To further reduce complexity, the rotating wave approximation (RWA) has been applied, which removes all rapidly oscillating terms.⁵² For validation, we performed benchmark calculations with and without the RWA; the results are shown in Sec. S1 of the supplementary material.

The linear dipole interactions create off-diagonal terms that can be categorized into two groups: the first group [highlighted in purple in Eq. (16)] corresponds to the conventional TC coupling terms that couple different electronic states. The second group of linear couplings [highlighted in green in Eq. (16)], which are not part of the standard TC Hamiltonian, couples different vibrational states within the same electronic state. This coupling term is zero for all states formed by the ensemble ground state due to the CS transformation. Note that vibrational states in the electronic ground state are coupled indirectly through the dependence of â_cs on R. The DSE terms yield two different types of terms. The first type are the diagonal elements ${(\lambda \tilde{\mu })}_G^2,{(\lambda \tilde{\mu })}_E^2$, and ${(\lambda \tilde{\mu })}_{ℰ}^2$ that lead to a state-specific energy shift. The second group of DSE contributions (marked orange) connects states with the same photon number but with electronic excitations located on different molecules. These terms are a direct consequence of the intermolecular dipole–dipole interaction in Eq. (14). The corresponding matrix elements have the following form:

$${(\lambda \tilde{\mu })}_{ee}^2={\lambda }^2{\mu }_{eg}^{(i)}\left({\mathit{R}}_i\right){\mu }_{ge}^{(j)}\left({\mathit{R}}_j\right),$$ (17)

and show that the molecular excitations can be exchanged through the cavity mode by means of the DSE. A detailed derivation of all interaction terms for the case of N molecules can be found in Sec. S1 of the supplementary material. Note that increasing the number of molecules in this model increases the size of the matrix Ĥ_cs but does not introduce new types of interaction.

All relevant interactions are depicted schematically for the single excitation manifold in Fig. 2. All states within the first excitation manifold are directly coupled by either the linear dipole interaction (pink) or the intermolecular DSE contribution (orange).

Fig. 2.

Scheme for the couplings between the bare-states of a coupled system of two molecules and a cavity mode, where $\tilde{\mu }$ stands for the static dipole coupling, ${\tilde{\mu }}^2$ stands for the DSE shifts, and μμ stands for the intermolecular excited states couplings arising from the DSE.

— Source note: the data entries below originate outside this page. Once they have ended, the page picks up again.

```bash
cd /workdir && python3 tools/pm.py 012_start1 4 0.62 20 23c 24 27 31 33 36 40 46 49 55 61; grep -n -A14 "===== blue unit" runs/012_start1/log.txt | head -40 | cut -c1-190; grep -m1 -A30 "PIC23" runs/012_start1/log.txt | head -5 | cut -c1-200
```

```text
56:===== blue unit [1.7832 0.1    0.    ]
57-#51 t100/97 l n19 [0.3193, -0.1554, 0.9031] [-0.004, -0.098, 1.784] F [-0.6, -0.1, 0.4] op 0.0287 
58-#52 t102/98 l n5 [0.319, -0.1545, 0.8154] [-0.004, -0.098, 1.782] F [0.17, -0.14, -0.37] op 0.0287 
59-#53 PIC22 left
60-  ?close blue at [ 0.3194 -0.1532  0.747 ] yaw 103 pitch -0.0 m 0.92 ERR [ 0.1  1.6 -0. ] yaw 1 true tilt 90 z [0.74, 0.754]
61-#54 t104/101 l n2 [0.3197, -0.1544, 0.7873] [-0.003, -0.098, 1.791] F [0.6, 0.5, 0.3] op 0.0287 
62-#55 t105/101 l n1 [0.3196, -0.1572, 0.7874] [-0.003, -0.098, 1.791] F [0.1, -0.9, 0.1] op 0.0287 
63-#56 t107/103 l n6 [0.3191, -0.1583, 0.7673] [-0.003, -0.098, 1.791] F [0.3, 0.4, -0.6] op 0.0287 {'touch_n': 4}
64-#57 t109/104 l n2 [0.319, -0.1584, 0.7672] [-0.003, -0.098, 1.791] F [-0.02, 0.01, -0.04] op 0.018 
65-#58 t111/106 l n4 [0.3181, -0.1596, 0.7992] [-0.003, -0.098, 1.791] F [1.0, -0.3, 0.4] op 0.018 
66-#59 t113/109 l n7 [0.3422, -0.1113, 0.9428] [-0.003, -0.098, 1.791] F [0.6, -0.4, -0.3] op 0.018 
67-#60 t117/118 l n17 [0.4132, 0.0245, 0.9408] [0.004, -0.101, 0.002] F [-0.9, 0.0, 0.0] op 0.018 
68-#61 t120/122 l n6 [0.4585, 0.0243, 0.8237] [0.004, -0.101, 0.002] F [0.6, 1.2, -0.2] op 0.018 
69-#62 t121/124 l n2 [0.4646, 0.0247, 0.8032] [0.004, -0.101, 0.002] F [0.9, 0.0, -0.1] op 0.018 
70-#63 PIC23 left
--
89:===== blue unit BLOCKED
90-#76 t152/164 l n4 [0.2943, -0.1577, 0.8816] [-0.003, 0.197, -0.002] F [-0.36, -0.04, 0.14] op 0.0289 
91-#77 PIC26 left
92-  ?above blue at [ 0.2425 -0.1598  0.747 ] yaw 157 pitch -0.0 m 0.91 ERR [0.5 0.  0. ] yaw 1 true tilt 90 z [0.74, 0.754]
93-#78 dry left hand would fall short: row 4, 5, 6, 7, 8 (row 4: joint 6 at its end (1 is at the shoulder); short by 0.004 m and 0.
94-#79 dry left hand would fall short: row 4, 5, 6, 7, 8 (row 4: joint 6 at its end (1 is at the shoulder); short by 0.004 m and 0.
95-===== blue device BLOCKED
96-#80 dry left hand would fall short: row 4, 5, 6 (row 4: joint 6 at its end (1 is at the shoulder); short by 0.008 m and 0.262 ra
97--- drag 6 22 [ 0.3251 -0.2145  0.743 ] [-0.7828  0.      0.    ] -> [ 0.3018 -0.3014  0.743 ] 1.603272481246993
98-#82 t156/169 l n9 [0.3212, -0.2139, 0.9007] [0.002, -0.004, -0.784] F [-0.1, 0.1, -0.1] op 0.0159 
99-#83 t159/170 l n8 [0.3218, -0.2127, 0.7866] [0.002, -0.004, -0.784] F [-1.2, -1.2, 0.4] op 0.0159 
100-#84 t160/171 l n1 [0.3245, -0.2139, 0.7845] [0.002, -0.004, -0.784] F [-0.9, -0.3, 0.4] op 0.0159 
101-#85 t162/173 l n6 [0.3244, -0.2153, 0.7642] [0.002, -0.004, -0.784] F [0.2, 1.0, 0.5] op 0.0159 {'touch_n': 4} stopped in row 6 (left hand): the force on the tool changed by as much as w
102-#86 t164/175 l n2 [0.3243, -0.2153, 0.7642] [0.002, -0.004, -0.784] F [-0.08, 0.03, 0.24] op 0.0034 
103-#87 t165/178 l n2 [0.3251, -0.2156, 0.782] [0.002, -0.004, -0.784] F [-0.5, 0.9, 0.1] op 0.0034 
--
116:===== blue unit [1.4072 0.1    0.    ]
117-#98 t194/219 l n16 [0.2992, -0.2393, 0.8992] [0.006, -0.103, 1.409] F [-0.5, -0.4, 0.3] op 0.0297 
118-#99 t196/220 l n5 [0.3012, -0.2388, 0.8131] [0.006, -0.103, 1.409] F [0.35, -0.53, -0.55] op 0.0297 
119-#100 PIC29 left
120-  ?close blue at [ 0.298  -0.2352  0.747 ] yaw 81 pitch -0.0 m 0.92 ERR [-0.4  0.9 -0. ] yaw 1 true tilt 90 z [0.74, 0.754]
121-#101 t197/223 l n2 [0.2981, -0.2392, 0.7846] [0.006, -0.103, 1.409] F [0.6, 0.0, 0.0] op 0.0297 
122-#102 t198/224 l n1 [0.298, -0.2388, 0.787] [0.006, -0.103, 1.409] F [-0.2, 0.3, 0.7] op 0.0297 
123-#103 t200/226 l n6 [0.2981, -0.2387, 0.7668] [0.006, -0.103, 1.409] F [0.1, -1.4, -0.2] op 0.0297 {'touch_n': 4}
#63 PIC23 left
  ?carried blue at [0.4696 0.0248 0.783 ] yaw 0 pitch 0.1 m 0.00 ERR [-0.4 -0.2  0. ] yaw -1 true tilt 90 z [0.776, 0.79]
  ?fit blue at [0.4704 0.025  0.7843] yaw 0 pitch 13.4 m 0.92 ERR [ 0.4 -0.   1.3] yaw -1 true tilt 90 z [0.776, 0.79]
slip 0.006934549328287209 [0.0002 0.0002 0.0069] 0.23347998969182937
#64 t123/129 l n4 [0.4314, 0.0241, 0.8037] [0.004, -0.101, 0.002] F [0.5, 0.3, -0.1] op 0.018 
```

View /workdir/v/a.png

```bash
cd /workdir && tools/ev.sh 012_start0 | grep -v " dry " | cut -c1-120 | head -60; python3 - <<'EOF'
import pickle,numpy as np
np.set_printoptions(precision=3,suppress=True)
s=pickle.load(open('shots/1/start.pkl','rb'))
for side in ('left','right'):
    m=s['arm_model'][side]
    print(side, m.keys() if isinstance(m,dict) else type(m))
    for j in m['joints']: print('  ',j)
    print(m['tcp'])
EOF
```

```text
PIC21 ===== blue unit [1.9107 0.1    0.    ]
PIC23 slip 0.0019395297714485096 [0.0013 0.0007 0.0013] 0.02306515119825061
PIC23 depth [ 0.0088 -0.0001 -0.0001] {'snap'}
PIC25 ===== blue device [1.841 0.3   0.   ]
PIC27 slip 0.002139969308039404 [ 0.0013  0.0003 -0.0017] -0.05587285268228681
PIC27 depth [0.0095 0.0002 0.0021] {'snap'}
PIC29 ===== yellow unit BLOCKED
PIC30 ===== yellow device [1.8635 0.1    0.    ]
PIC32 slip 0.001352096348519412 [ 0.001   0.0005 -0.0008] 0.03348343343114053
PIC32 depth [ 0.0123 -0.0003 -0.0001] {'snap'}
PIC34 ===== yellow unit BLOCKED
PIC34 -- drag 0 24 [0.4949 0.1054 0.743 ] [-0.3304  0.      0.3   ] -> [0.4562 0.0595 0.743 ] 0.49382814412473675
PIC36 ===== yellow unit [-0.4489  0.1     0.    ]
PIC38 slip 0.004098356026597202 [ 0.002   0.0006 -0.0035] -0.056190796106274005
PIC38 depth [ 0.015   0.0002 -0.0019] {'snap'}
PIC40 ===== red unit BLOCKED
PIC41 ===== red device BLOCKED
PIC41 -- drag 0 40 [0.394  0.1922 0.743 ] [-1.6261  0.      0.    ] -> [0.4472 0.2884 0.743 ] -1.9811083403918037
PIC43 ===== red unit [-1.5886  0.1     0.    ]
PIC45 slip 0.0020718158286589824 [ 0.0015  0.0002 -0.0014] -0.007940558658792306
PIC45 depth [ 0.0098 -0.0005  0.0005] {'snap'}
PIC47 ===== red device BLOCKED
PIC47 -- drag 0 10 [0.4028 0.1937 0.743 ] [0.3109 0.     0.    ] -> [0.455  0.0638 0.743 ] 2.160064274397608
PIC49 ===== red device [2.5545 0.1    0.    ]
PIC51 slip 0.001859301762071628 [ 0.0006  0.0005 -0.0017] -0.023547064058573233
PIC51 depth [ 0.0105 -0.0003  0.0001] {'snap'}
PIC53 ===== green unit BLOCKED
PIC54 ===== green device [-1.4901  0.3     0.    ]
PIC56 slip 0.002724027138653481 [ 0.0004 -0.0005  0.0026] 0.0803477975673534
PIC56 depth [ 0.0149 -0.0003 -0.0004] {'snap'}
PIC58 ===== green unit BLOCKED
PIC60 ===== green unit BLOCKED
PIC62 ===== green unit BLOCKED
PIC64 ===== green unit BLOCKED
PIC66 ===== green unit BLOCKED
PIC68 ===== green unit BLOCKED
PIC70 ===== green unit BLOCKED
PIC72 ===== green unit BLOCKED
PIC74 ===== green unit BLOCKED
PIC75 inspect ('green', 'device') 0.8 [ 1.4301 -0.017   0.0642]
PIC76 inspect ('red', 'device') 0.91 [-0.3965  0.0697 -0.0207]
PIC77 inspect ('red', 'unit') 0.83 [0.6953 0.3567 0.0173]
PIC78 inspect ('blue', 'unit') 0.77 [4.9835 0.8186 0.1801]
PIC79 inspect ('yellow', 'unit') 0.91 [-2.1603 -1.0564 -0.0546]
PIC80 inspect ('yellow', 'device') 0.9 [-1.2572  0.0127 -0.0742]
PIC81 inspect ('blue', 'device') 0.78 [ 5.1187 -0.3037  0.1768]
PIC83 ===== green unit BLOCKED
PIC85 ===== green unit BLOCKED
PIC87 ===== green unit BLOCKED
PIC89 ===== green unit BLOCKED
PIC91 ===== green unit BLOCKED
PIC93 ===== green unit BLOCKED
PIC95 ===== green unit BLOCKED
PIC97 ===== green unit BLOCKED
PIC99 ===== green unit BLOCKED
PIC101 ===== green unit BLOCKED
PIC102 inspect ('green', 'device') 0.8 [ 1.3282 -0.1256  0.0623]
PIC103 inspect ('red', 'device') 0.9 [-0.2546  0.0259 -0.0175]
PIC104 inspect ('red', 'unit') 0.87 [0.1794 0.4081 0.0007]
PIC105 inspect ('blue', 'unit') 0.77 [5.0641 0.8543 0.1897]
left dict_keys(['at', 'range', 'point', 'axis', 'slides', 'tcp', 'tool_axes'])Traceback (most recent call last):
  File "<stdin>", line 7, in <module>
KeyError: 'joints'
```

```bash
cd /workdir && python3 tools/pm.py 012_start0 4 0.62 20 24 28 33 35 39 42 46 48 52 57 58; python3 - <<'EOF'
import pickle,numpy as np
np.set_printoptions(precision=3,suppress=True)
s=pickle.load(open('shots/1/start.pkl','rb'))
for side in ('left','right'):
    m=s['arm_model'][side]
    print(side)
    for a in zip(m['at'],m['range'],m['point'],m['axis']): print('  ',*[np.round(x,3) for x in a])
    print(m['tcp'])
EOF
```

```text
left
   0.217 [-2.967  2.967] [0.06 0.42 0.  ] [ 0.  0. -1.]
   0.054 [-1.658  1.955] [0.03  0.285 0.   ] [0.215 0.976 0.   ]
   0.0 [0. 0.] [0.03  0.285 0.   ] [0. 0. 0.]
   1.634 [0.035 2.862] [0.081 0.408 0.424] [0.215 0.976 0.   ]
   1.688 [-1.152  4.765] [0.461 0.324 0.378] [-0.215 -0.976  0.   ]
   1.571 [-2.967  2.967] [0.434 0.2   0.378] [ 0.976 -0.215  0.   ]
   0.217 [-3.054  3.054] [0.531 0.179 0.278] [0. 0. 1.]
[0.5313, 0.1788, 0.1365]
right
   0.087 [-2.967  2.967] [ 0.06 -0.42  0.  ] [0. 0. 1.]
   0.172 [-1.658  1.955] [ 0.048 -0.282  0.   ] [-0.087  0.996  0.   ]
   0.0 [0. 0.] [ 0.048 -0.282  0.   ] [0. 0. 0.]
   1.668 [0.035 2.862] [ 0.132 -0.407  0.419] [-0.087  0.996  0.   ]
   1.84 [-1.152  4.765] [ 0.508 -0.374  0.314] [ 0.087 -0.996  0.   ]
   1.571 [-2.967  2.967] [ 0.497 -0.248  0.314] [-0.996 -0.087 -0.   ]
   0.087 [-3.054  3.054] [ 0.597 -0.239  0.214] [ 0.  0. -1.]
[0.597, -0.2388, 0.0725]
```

III. Computational Details

All electronic structure calculations of MgH⁺ are performed with the MOLPRO program package⁵³ version 2021.2^54–57 at the CAS(6/9)/MRCI/aug-cc-pVQZ⁵⁸ level of theory with six active electrons in nine orbitals.^59–61 In total, five electronic states are included in the state-average procedure. The static and transition dipole moments are obtained directly from MOLPRO, while the squared dipole moments are calculated using a resolution of identity approach^62–64

$${\mu }_{ij}^2(\mathit{R})\approx {\displaystyle \sum _{k=1}^5{\mu }_{ik}}(\mathit{R}){\mu }_{kj}(\mathit{R}).$$ (18)

Here i, j, and k refer to the electronic states, and the sum runs over all five states involved in the state averaging procedure (see Sec. S5 of the supplementary material for details on the convergence of the squared dipole moments).

All necessary properties (see Fig. 3), such as PESs and dipole moments, are calculated on a coarse grid between R = 0.8 Å and R = 4.0 Å and interpolated to a finer grid. Both states exhibit a static dipole moment and a transition dipole moment along the molecular bond; see Fig. 3(b). The corresponding squared dipole moments calculated using the resolution of the identity approach are shown in Fig. 3(c). The two- and three-dimensional surfaces for the ensemble of two and three MgH⁺ molecules are constructed from the molecular PESs. Details of all three grids can be found in Table I.

Fig. 3.

(a) Bare ground (Σ₀ ≡ g) and excited (Σ₁ ≡ e) electronic potential energy surfaces of MgH⁺. (b) Static and transition dipole moment functions (⟨μ⟩_gg, ⟨μ⟩_ee, and ⟨μ⟩_ge) along the molecular bond (z axis) and (c) corresponding squared dipole moment functions (⟨μ²⟩_gg, ⟨μ²⟩_ee, and ⟨μ²⟩_eg).

Table I. Details of the grid and simulation parameters.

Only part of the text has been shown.